A-6573-05T3 (N.J. Super. App. Div. 2007) (Unpublished)

CORPORATIONS; SHAREHOLDERS — Where shareholders have agreed not to sue each other for anything that may have taken place prior to their agreement, even seeking an accounting or damages years later may be barred by that agreement to the extent that such action, or any testimony in such action, might be based on alleged misconduct prior to the settlement.

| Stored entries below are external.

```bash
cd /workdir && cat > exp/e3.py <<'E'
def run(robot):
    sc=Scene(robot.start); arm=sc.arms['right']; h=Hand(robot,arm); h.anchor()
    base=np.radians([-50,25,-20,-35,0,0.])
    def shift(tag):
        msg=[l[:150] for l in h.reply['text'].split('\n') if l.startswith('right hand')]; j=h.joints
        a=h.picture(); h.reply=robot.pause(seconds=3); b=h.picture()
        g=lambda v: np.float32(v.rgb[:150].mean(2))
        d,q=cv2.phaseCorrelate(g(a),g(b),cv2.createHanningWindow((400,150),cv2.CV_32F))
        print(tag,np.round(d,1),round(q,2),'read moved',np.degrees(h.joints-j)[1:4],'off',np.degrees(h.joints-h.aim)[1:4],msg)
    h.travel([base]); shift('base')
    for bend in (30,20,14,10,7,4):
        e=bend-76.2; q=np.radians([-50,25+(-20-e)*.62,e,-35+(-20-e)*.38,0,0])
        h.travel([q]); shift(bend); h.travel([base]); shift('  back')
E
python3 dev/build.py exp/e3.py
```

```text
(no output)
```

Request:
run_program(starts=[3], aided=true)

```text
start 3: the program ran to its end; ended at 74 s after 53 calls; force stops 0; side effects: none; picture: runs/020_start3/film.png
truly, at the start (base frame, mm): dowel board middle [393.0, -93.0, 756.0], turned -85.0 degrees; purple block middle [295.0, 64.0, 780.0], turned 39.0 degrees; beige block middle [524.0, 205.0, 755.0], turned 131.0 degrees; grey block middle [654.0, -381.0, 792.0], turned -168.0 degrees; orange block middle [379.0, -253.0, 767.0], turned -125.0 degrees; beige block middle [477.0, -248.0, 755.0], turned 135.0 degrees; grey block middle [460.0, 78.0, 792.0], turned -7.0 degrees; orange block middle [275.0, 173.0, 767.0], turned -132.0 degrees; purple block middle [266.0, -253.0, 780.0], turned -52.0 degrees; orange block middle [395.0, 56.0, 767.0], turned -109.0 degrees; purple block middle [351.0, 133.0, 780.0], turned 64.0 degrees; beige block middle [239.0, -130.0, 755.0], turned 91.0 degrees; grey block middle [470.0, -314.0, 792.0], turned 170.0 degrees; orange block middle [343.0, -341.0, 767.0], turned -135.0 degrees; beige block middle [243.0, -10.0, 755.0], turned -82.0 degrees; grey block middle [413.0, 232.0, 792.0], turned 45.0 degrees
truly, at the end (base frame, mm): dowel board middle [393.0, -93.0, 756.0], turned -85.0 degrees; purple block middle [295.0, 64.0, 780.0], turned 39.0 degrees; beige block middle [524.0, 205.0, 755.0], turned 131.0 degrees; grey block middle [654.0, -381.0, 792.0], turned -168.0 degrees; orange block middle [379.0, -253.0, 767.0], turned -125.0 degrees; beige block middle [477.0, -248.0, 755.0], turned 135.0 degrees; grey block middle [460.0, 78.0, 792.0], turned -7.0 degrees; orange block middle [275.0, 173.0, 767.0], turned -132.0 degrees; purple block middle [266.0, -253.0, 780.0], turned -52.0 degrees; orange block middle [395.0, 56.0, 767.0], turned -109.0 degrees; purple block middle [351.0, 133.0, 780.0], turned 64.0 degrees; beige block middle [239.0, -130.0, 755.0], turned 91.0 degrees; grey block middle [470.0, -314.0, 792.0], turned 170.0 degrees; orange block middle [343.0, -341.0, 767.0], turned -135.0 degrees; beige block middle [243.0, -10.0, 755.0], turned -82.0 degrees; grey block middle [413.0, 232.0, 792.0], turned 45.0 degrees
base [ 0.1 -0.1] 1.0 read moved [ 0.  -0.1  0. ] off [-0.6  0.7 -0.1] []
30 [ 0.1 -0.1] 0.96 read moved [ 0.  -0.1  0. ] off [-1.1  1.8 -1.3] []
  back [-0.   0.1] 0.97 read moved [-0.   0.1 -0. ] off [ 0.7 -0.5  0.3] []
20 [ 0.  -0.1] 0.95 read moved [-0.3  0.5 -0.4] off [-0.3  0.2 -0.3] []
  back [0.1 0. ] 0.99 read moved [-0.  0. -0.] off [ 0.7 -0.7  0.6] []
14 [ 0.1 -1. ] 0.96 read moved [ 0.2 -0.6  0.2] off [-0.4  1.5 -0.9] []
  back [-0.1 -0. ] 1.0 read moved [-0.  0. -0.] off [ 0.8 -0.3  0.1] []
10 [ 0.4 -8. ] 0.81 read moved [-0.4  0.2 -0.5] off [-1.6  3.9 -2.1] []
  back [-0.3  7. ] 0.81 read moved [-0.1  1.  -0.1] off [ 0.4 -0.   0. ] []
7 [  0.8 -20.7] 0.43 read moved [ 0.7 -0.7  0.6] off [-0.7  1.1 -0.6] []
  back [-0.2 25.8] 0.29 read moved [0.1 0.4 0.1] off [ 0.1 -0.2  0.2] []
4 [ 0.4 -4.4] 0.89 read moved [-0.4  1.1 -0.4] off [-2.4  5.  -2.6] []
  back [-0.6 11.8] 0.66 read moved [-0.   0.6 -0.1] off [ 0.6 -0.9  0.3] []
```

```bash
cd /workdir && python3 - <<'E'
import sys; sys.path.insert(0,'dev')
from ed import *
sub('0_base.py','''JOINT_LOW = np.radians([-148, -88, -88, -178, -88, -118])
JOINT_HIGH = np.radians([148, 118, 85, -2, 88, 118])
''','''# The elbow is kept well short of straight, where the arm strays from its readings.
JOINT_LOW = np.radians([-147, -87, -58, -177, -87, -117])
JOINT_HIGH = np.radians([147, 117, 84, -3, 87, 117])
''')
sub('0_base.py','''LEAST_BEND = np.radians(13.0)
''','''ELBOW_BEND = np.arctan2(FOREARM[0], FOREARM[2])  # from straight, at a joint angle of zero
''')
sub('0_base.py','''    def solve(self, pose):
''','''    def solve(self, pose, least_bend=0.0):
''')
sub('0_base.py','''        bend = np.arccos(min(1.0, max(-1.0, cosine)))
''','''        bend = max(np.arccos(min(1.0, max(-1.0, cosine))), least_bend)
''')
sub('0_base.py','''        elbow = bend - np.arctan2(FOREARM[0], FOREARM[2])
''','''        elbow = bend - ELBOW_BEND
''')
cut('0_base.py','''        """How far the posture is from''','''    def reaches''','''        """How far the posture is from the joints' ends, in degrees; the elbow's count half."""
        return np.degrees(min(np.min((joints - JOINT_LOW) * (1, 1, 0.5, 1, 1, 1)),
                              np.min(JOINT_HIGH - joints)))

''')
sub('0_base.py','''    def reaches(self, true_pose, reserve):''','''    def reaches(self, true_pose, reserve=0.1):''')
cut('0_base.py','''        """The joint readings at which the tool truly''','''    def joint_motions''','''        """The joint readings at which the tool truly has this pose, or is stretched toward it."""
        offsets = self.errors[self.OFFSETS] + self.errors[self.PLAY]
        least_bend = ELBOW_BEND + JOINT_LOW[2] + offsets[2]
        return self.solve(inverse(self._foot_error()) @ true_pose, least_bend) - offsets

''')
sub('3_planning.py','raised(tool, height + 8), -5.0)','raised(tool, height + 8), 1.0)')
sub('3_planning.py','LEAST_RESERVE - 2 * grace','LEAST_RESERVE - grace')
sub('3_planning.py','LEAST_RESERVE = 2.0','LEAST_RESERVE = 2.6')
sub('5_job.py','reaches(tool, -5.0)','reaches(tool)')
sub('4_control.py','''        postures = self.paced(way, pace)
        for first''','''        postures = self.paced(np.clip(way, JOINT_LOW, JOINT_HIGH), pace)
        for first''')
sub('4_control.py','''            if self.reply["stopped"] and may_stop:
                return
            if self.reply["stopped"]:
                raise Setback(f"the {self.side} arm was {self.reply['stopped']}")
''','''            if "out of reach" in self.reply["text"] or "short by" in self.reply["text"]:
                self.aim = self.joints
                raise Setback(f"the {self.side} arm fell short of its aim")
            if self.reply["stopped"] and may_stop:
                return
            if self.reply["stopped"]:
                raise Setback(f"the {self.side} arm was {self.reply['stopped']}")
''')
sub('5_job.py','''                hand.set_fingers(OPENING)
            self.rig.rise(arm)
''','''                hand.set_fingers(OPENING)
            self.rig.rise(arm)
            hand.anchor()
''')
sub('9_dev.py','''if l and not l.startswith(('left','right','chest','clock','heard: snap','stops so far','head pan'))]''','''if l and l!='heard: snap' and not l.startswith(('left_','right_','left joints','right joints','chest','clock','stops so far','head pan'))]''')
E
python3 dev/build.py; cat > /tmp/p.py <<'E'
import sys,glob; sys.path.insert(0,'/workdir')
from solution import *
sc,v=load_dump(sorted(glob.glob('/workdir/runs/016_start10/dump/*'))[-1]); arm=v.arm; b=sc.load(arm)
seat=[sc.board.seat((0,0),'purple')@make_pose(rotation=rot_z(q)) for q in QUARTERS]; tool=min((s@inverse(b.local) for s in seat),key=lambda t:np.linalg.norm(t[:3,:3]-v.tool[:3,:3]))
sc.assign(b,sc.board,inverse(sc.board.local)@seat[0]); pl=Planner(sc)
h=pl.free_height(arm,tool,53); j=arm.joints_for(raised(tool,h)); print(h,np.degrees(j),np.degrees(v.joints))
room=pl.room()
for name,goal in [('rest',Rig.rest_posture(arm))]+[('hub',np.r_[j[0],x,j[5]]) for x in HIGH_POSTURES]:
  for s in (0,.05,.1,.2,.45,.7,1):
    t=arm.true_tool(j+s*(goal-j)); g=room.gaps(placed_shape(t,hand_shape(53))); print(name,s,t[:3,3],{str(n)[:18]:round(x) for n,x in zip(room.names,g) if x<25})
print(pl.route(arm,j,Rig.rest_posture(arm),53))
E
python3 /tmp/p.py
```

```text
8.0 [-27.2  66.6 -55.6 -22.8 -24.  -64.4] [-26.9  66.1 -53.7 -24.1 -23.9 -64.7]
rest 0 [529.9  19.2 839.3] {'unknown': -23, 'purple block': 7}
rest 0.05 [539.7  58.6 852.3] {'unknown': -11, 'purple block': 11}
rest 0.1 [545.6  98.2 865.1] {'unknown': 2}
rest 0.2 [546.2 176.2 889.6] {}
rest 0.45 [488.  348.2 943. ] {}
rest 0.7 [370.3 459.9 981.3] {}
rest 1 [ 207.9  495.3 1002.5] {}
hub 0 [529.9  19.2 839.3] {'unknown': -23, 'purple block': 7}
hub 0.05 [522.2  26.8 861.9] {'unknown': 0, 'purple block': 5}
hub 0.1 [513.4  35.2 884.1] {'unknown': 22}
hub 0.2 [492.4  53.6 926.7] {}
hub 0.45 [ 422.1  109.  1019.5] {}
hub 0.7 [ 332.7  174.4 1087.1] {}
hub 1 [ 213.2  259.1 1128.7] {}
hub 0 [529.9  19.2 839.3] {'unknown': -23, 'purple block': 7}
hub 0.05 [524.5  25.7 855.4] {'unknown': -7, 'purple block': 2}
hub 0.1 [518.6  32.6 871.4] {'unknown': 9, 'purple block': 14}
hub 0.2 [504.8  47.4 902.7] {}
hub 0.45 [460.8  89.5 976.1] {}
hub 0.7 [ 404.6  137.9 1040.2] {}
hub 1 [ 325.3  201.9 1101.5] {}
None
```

A shareholder sued his brother and sister, alleging corporate misconduct in their family owned business. The three siblings each held a one-third share of the business. The following year, the shareholder’s wife brought a personal injury action against her brother-in-law for an alleged assault. The shareholder and his brother subsequently settled the two matters. The shareholder’s brother agreed to pay his brother’s wife forty thousand dollars each year for fourteen years. According to the settlement, the originally suing shareholder, or any beneficial owner of his shares, was to abstain from bringing any actions against the other two shareholders or their company. The settlement contained a discharge notice which released the shareholder’s brother from having to continue the payments to his sister-in-law if such an action were brought. Roughly eight years later, the shareholder again sued his brother, sister, and the corporation, seeking injunctive relief as well as an accounting and damages. In a subsequent action brought by the shareholder’s wife against her brother-in-law, the lower court found that the action commenced by the shareholder, who had since passed away, violated the settlement and that the obligation for the shareholder’s brother to continue making payments to his sister-in-law was no longer in effect. The lower court interpreted the agreement, in part, to preclude any actions or testimony against the shareholder’s brother based on any alleged misconduct that had occurred prior to the execution of the settlement and noted that the shareholder’s suit against his brother included such allegations

On appeal, the Court rejected the shareholder’s wife’s argument that her husband’s most recent dispute with his siblings was not technically an action or a lawsuit. The Court also rejected the shareholder’s wife’s argument that she did not possess the kind of interest in her deceased husband’s shares that was specified by the settlement. In doing so, the Court pointed to the deceased shareholder’s wife’s pre-trial stipulation in which she had acknowledged her interest in her husband’s shareholdings. The Court refused to consider her argument that the discharge clause was flawed because it was never raised at trial. The shareholder’s wife additionally argued that the settlement only applied to claims for damages, but not for injunctive relief. The Court rejected her argument and found that no such differentiation existed in the settlement. As a result, all of the lower court’s findings were affirmed.